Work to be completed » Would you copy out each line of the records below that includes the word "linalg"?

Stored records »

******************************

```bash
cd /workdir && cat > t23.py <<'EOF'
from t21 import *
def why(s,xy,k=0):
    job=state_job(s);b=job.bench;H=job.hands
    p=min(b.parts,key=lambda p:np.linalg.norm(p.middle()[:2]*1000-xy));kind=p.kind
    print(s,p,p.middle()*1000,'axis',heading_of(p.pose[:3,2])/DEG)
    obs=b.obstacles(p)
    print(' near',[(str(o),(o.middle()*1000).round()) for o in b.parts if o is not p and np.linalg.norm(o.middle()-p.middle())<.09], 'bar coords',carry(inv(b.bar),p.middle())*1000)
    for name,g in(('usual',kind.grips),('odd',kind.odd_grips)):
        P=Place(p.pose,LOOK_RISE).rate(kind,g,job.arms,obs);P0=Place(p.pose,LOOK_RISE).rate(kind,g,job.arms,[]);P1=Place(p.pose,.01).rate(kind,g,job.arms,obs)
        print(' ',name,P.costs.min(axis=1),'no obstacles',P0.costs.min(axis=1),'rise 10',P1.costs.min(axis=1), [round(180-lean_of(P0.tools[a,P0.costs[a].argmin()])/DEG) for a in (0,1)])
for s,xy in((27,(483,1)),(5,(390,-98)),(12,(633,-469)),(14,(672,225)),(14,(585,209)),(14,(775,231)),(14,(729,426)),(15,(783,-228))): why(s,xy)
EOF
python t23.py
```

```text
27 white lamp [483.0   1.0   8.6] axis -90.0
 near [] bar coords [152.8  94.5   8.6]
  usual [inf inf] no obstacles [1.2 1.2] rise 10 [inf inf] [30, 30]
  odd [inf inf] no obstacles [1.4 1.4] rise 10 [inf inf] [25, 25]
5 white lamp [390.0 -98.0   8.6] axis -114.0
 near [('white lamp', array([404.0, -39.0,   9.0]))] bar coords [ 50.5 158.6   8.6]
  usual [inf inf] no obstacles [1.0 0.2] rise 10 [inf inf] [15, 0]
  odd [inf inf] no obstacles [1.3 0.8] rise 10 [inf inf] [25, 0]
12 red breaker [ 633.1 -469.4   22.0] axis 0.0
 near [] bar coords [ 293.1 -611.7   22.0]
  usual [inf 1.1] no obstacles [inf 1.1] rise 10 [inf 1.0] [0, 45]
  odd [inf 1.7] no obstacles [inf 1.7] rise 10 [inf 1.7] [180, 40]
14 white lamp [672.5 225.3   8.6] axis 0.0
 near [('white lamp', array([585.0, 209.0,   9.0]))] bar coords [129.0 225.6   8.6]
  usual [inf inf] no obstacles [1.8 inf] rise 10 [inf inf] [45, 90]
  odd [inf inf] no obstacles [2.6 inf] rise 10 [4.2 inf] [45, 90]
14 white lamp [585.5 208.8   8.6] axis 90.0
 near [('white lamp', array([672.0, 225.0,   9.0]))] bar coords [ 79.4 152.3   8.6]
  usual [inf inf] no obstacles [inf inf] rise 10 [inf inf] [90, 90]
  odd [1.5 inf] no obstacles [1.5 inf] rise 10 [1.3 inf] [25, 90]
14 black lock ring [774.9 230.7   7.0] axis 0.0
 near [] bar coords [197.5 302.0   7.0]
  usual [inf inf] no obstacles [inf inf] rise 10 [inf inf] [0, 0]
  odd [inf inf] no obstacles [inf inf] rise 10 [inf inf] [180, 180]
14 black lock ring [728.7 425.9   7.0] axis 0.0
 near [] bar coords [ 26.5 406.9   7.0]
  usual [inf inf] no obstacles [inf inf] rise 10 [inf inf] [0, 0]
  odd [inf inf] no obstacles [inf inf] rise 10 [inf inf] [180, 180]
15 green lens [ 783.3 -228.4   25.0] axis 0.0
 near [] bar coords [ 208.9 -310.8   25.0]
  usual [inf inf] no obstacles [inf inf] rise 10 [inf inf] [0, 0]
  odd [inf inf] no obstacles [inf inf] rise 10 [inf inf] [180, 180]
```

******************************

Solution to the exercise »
    p=min(b.parts,key=lambda p:np.linalg.norm(p.middle()[:2]*1000-xy));kind=p.kind
    print(' near',[(str(o),(o.middle()*1000).round()) for o in b.parts if o is not p and np.linalg.norm(o.middle()-p.middle())<.09], 'bar coords',carry(inv(b.bar),p.middle())*1000)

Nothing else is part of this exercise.